O ponto de virada está justamente no avanço de tecnologias que não apenas interpretam ou automatizam, mas que geram novas possibilidades. A IA – sobretudo em sua vertente generativa – começa a cumprir o que durante anos foi um gargalo para modernizações: compreender códigos legados, gerar documentação automática e propor novas soluções. A engenharia reversa, antes cara e arriscada, agora pode ser conduzida com mais agilidade, segurança e menor custo, abrindo caminhos para uma coexistência mais harmoniosa entre o novo e o antigo, explorando o melhor dos dois mundos.
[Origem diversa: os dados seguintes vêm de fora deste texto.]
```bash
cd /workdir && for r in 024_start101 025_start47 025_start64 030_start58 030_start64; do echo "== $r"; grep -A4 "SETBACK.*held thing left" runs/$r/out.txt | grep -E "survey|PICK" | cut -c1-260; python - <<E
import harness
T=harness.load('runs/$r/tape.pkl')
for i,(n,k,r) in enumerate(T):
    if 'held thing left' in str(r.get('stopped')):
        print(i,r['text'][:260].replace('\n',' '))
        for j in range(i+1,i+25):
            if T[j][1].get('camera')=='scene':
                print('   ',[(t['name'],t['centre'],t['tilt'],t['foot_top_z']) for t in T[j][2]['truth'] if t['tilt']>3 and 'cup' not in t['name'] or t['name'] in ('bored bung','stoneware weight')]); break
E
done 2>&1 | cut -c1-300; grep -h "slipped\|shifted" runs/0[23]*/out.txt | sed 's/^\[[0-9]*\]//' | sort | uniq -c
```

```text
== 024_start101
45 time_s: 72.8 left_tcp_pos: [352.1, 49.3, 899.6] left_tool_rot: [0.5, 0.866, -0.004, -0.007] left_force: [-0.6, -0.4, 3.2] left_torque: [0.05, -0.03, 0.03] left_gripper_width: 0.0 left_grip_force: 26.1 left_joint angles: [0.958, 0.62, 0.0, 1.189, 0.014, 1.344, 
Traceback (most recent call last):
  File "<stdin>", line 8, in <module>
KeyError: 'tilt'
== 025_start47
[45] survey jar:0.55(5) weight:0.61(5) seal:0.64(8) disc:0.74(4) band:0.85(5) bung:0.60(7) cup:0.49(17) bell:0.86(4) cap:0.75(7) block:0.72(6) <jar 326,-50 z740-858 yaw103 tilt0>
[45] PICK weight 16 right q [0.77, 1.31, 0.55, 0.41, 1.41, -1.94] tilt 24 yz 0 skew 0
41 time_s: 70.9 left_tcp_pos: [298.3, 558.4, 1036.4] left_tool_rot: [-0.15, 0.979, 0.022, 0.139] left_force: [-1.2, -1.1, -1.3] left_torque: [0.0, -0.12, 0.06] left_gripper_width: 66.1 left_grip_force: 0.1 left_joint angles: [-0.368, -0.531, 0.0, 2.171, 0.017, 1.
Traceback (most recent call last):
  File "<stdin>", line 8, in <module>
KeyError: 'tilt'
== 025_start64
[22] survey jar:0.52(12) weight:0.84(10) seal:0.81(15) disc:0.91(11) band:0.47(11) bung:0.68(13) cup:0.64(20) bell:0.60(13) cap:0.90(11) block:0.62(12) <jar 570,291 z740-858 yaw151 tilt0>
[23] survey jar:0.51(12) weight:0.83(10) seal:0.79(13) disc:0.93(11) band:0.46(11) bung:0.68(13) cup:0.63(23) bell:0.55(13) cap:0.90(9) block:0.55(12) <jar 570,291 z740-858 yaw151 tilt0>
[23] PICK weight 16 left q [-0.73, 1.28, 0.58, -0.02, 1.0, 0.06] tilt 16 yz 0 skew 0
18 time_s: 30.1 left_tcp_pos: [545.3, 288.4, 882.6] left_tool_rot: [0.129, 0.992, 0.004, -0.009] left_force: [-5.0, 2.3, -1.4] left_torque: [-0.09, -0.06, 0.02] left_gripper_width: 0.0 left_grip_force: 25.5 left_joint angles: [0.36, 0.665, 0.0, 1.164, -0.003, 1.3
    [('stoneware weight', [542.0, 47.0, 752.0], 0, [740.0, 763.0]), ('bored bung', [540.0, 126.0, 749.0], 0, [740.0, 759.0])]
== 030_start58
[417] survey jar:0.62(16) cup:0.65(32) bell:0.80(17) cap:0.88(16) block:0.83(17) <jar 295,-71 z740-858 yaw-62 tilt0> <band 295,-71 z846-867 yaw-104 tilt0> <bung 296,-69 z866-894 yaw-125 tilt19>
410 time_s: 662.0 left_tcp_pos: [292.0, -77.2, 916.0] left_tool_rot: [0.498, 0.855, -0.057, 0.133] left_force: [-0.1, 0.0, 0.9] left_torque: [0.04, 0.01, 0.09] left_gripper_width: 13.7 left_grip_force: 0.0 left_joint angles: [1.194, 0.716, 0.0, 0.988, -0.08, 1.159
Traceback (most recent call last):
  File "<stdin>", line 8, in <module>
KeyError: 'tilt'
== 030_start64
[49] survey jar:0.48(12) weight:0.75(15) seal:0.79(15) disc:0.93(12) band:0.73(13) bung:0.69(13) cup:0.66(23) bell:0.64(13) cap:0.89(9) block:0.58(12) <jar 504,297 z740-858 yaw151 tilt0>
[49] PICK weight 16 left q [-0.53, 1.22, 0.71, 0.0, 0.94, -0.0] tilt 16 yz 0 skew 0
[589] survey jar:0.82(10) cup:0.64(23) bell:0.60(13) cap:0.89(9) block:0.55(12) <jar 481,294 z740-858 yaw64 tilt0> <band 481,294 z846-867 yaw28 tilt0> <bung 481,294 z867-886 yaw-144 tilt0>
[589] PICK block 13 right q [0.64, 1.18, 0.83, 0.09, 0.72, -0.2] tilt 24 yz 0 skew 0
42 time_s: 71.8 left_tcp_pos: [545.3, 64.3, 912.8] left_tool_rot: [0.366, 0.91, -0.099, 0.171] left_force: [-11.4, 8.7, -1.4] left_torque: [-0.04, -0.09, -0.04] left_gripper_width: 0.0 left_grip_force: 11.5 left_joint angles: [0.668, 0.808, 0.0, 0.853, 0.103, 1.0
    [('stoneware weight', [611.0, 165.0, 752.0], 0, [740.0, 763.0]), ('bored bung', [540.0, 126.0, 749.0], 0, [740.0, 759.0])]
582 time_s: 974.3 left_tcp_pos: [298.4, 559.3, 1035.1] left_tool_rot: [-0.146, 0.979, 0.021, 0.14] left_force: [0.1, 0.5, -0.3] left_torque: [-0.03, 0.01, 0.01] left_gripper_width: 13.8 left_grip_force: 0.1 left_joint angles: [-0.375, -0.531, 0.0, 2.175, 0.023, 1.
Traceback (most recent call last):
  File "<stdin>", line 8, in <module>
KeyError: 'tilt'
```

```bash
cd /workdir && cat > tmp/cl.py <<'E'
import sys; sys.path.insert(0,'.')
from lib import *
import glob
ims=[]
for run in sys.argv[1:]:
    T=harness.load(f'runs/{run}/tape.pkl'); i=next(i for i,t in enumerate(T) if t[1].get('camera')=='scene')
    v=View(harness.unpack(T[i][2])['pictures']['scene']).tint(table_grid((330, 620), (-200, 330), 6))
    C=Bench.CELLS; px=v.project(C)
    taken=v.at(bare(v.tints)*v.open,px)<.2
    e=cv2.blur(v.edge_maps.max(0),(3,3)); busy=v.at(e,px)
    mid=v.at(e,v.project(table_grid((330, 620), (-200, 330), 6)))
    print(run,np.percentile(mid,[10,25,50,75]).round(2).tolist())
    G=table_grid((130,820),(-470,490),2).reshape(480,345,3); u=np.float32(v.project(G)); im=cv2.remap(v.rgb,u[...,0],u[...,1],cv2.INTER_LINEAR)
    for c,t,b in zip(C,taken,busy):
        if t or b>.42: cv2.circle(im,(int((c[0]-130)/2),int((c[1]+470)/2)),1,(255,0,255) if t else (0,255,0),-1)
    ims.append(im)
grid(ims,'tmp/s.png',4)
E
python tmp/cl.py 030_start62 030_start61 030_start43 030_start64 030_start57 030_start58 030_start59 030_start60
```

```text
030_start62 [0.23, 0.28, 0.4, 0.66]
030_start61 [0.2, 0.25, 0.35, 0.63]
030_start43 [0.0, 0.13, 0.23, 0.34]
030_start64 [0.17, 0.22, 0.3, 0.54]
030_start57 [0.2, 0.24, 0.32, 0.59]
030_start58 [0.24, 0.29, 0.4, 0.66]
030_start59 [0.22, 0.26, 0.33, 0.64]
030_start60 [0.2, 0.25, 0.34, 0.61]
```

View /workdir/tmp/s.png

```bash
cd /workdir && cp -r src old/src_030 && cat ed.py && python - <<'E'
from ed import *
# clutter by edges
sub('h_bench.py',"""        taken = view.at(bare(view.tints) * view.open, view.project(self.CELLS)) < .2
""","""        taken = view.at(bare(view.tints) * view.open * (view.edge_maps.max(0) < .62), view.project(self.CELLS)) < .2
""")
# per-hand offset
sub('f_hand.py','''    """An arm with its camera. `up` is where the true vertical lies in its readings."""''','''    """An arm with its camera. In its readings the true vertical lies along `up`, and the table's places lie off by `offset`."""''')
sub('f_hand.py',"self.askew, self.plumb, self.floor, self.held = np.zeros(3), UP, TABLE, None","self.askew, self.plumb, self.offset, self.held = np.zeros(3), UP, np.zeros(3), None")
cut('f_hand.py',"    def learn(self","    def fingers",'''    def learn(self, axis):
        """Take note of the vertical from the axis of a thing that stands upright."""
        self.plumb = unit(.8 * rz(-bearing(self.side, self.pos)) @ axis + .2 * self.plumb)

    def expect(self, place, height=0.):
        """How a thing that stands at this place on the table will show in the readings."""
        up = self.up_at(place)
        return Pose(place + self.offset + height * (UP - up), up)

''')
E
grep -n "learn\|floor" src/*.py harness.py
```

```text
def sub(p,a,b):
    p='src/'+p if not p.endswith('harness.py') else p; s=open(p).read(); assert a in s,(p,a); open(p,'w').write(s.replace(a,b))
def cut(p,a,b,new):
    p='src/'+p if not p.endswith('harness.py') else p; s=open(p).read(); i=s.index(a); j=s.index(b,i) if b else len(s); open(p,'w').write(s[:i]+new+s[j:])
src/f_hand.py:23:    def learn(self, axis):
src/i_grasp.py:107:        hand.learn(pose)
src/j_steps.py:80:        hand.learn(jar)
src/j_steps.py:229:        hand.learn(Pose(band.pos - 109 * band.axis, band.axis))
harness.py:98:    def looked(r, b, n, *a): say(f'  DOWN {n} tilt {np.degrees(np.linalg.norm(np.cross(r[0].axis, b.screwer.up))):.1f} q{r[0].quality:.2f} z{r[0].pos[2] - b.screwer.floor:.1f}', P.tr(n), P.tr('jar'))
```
Ainda assim, será que tudo precisa – ou deve – sair do mainframe? A capacidade de processamento massiva de um mainframe não vem apenas da velocidade de seus processadores, mas da sua arquitetura holística que integra hardware especializado, software otimizado, recursos de virtualização, redundância e gerenciamento de recursos de alta precisão, ideal para operações que não toleram latência e possuem alta demanda por processamento. Pense em fraudes bancárias detectadas em milissegundos ou em milhões de transações processadas em tempo real: nesses cenários, as arquiteturas modernas ainda possuem um desafio para alcançar alguns casos de uso.
Por outro lado, no passado, a dependência exclusiva do mainframe, embora essencial para a computação em larga escala, trouxe desvantagens importantes. Os altos custos de aquisição e manutenção limitavam a inovação e o acesso à tecnologia a poucas grandes organizações. A arquitetura monolítica tornava a adaptação e integração de novas tecnologias lentas e caras, inibindo a agilidade e a inovação disruptiva. Em resumo, apesar de seu papel fundamental, a centralização total no mainframe resultou em barreiras de custo, lentidão na inovação e desafios de interoperabilidade, que só foram superados com o surgimento de novas arquiteturas, como a computação distribuída e a nuvem.
Empresas que têm sucesso nessa jornada entendem que sair totalmente do mainframe – quando realmente necessário – exige mais do que uma decisão tecnológica: trata-se de um projeto estratégico, que envolve áreas de negócio, cultura organizacional e gestão do conhecimento. A modernização possível e desejável não deve ser encarada como uma ruptura tecnológica isolada, mas como uma estratégia corporativa. Os que tratam o abandono do mainframe como um projeto puramente de TI tendem a falhar. É necessário um olhar transversal, que envolva áreas de negócio, inovação e gestão de pessoas – até porque há uma lacuna crescente de profissionais especializados em linguagens como COBOL, e a formação desses talentos não vem mais do meio acadêmico. Empresas que investem em formar internamente esses perfis ganham não apenas conhecimento, mas fidelidade.
É aí que entra um novo vetor de transformação: a IA híbrida, que integra sistemas baseados em regras com aprendizado de máquina e IA Generativa, redefinindo operações críticas como DevSecAIOps. A capacidade de prever e evitar falhas, de identificar anomalias em tempo real e de automatizar manutenções coloca o mainframe como parte de arquiteturas resilientes e altamente responsivas – justamente o tipo de robustez que o mundo digital exige. A máxima “traga a IA até o dado, e não o dado até a IA” nunca fez tanto sentido.